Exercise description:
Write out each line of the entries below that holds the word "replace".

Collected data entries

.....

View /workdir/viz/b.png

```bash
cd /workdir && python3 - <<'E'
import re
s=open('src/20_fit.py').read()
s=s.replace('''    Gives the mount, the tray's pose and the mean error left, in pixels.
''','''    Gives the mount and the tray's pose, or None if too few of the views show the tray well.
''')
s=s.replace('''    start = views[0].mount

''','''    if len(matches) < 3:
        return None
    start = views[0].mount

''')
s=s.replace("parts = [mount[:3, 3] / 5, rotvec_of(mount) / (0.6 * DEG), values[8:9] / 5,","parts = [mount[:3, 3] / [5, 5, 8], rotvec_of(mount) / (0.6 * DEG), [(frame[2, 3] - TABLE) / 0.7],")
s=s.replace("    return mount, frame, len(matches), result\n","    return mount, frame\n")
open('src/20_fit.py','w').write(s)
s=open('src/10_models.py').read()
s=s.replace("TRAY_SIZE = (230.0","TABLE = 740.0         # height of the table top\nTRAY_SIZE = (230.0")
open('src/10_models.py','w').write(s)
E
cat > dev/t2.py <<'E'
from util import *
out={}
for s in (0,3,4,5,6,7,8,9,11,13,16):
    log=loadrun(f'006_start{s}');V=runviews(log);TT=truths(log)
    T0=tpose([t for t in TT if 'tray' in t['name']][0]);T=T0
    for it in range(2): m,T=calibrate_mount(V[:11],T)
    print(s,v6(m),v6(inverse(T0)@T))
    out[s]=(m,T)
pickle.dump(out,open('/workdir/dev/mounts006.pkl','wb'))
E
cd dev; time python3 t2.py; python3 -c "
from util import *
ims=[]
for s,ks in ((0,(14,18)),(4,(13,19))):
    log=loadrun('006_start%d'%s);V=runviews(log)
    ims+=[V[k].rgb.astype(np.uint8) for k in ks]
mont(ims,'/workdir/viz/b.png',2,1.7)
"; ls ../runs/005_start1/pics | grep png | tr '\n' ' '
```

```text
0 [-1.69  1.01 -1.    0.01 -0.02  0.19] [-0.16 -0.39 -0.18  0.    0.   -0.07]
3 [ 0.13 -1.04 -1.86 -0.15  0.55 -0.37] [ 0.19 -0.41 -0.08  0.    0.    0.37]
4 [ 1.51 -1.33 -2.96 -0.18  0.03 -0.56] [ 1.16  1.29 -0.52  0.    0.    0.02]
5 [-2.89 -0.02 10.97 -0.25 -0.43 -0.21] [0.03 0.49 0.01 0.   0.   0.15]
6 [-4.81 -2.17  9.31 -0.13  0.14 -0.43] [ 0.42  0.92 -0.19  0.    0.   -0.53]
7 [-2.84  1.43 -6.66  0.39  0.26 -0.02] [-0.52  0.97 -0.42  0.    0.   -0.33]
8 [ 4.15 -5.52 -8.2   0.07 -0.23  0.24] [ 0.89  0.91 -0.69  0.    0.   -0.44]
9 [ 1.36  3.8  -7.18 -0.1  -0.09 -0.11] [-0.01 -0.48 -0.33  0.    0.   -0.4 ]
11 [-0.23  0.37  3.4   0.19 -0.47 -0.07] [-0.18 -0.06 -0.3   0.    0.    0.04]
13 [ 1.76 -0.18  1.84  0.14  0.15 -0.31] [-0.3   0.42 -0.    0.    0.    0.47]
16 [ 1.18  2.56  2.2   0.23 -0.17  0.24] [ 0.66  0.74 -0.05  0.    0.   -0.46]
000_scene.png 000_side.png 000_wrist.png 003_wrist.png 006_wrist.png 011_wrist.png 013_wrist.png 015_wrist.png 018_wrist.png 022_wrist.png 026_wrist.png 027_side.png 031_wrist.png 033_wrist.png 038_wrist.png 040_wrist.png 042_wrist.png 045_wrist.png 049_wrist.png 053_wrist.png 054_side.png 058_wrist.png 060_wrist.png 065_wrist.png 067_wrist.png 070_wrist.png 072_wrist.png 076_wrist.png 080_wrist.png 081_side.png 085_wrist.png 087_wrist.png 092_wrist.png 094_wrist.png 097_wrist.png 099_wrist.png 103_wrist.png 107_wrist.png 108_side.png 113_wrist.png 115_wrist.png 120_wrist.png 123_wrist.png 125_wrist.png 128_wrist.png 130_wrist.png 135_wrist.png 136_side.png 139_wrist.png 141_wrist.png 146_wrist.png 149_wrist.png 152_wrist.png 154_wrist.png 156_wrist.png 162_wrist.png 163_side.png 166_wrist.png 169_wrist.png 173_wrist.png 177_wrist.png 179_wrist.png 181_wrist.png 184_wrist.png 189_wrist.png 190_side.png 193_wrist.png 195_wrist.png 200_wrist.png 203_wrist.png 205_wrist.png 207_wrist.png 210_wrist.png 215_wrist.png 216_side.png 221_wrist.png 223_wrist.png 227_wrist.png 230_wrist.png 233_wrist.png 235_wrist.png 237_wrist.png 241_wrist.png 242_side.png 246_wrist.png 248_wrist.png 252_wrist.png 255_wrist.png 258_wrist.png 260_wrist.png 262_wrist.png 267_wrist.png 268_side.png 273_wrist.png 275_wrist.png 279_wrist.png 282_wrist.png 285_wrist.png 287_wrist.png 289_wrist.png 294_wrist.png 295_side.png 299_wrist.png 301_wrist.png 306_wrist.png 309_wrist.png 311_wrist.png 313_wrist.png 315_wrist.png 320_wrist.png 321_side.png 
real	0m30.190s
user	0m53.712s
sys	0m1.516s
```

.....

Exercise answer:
s=s.replace('''    Gives the mount, the tray's pose and the mean error left, in pixels.
s=s.replace('''    start = views[0].mount
s=s.replace("parts = [mount[:3, 3] / 5, rotvec_of(mount) / (0.6 * DEG), values[8:9] / 5,","parts = [mount[:3, 3] / [5, 5, 8], rotvec_of(mount) / (0.6 * DEG), [(frame[2, 3] - TABLE) / 0.7],")
s=s.replace("    return mount, frame, len(matches), result\n","    return mount, frame\n")
s=s.replace("TRAY_SIZE = (230.0","TABLE = 740.0         # height of the table top\nTRAY_SIZE = (230.0")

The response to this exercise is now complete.